鉄雄と違ってアイの胃袋が小さいことは昨日思い知らされたが、味覚まで甘い物好きに変化しているのか。
「はい、パシャッと。アイちゃんの蕩け顔、いただきました~」
「この写メ、後でクラスメイトの曙川や静漣たちにも見せてあげましょ」
「甘い物を食べてこ~んなにいい顔しておきながら、『俺は男だ』って言っても説得力がないわよね」
ビキビキッ。
「いい加減にしろ、このガキども! 人が大人しくしてればオモチャのような扱いをしやがって……」
アイはコボルトですら震えあがらせるほどの怒気を見せるが、少女たちはキャーキャーはしゃぐだけだ。
フフフ、怖いか? と言わんばかりに目いっぱい凄みを利かせたつもりなのに、この姿では効果がほとんど無いのか。
「ちょっと、男言葉を使っちゃダメじゃない。その姿のときは女の子として振る舞う、って"みんなの前で約束"したわよね」
「うっ……ぐっ……し、しかし……」
「まあまあ、私たちも含め、比叡中学校の皆はアイちゃんとスキンシップを図って仲良くなりたいのよ」
「そうそう、だからいまの扱いが"心の底から本気で嫌"だったら、すぐに改めるからいつでも言ってね」
「……その言い方はずるいと思います」
こちらをからかいながらも挙動の端々には親しみが込められ、アイと仲良くしたいという意図が分かってしまう。
そして分かってしまう以上、本気でやめろとは言えない。
「とまれ、アイはいいとして鉄雄としても皆さんと仲良くしたいのですが。"普通"に高校生の男と中学生の女の子たちとして」
「うん……まあ、そうねぇ……?」
「あはは。"鉄雄先輩"は楓お姉さまのものだから、私たちが仲良くしちゃまずいわよ」
そういう意図で言ったのではないのだが。
あくまで男の先輩と女の子の後輩として、適切かつ正しい距離感を保ちたいだけだ。
……まったく、一体何故こんなことになってしまったのか。
桃色の空気を撒き散らす女子たちに困り果てたアイは、今朝の出来事を思い返していた。
**********
――4時間前。
アイはようやく目を覚ました楓に現状を伝え、2人きりで話し合いを行った。
そして塔子に頼んで校庭に全校生徒を集めて貰い、その場で自分の正体を含めたこれまでの経緯を説明をした。

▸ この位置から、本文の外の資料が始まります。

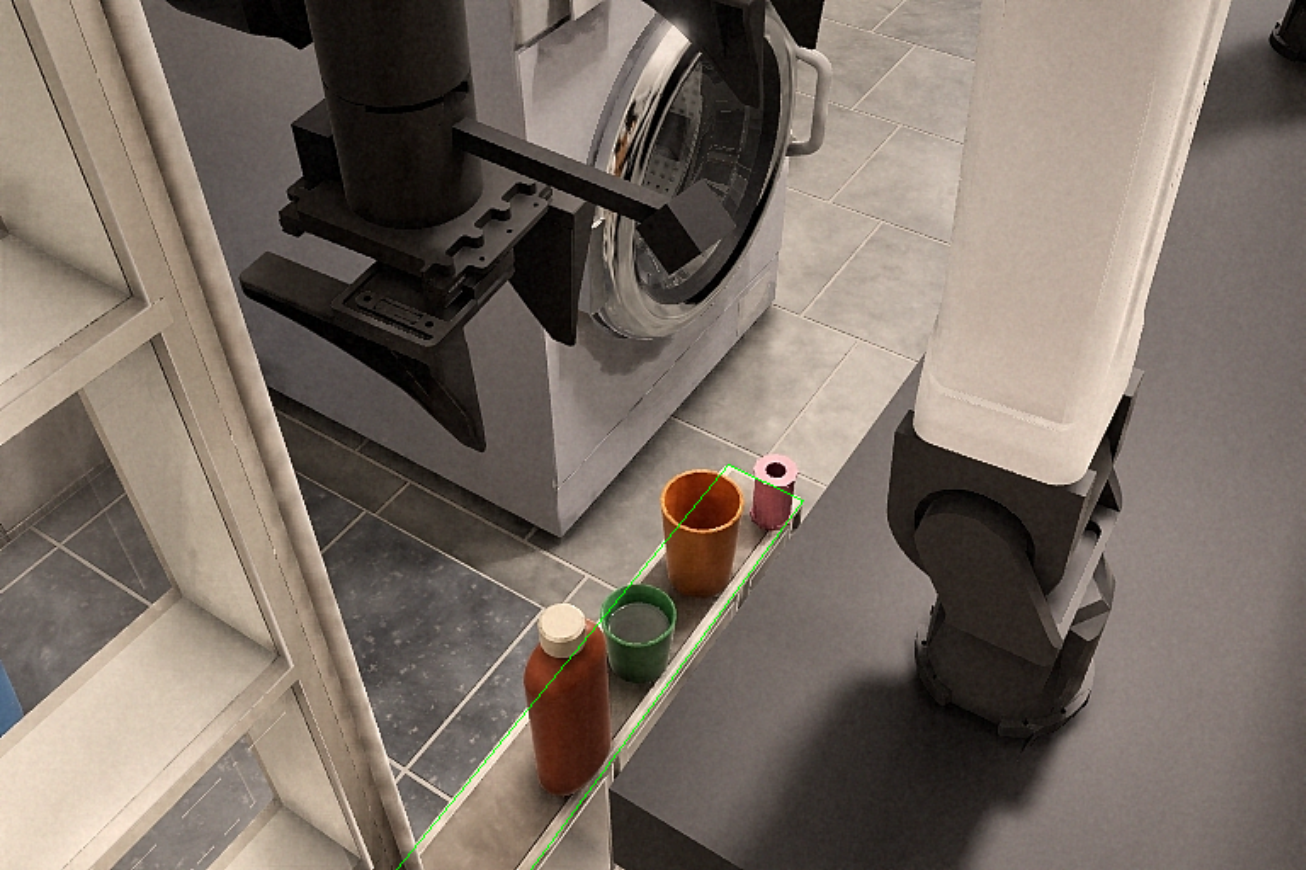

「――結果として皆さんを騙す形になってしまい、本当に申し訳ありません」
アイが全校生徒に自分の正体をばらすことに踏み切った直接的要因は、現在進行形で続いている不審人物の捜索だ。
と言っても、鉄雄が指名手配されたそのものが契機ではない。
アイが肉体を切り替えない限り、鉄雄が見つかることは絶対にないからだ。
にも関わらず、中学生の皆は"アイと楓のために"と見つかるはずのない人間の捜索を行おうとしている。
異界に喚ばれて二日目の朝。
食糧や水道、ガスや電気が底を尽きる前に、学校ぐるみで生きていく算段をつけなければいけない。
コボルトをまともに倒せない中学生たちとパーティを組み、戦闘力に長けた自分や楓がコボルトを倒す。
そして一人でも多くの生徒をレベル6以上にし、飲食料品や生活必需品を『召喚』してストックしていかなければならない。
時間はいくらあっても足りない。
自分たちの欺瞞で中学生たちを無意味な捜索に駆りだし、みんなの貴重な時間を浪費させることに耐えられなかったからだ。
そしてそれと同等、あるいはそれ以上にアイを突き動かした情動が、塔子――それに晃もだが――と親しくなって情が移ってしまったことだ。
昨日は塔子に嫌われることを恐れて自分の正体を明かせなかった。
しかし『彼女たちに嫌われるより、彼女たちを騙し続ける方が辛い』と気付いてしまった。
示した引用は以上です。